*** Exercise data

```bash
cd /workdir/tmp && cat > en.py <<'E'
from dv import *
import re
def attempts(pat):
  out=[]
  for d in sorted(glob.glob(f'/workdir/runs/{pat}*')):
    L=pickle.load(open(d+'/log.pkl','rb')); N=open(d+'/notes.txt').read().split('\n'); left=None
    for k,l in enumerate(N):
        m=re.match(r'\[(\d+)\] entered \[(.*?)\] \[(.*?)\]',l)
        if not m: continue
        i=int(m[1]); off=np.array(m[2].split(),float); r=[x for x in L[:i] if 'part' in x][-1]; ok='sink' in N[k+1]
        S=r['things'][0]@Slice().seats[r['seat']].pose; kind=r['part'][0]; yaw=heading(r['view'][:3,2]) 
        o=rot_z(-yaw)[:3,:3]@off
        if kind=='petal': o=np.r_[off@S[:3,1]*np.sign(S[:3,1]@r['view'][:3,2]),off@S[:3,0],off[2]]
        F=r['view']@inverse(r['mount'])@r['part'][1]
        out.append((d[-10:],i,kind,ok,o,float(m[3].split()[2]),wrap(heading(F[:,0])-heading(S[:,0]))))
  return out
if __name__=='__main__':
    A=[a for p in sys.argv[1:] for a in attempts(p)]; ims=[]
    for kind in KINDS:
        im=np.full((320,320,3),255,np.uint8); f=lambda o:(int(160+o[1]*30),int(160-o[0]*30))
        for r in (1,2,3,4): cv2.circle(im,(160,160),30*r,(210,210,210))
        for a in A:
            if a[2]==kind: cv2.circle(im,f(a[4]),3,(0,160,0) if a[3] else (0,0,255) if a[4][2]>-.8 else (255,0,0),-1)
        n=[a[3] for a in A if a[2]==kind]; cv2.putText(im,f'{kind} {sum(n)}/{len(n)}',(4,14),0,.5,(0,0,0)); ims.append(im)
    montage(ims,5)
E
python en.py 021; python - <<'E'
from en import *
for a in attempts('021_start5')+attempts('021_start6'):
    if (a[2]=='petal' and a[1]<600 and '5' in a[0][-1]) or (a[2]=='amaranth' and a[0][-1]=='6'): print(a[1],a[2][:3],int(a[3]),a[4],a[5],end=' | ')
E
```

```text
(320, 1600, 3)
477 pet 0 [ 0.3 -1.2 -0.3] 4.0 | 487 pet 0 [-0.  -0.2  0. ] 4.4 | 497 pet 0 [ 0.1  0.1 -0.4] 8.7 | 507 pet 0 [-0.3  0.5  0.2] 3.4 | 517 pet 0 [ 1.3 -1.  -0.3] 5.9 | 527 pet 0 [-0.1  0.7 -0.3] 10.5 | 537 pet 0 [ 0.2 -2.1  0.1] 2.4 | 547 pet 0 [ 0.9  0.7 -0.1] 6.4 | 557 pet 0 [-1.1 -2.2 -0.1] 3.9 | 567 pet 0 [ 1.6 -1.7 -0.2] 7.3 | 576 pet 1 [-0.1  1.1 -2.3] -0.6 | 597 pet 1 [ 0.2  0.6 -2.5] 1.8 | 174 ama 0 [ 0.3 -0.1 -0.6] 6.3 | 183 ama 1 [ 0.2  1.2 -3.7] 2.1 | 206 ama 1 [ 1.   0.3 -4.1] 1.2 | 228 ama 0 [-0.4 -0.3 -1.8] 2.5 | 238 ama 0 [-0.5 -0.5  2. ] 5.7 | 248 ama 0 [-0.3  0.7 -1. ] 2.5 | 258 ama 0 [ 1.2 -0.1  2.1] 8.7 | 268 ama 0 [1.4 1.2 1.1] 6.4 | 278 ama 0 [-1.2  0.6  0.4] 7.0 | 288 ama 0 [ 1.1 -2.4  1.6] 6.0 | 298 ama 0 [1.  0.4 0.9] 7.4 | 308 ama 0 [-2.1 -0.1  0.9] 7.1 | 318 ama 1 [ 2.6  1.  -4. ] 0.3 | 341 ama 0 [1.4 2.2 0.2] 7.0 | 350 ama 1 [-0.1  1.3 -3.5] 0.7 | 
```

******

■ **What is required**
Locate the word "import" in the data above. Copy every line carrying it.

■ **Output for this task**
from dv import *
import re
from en import *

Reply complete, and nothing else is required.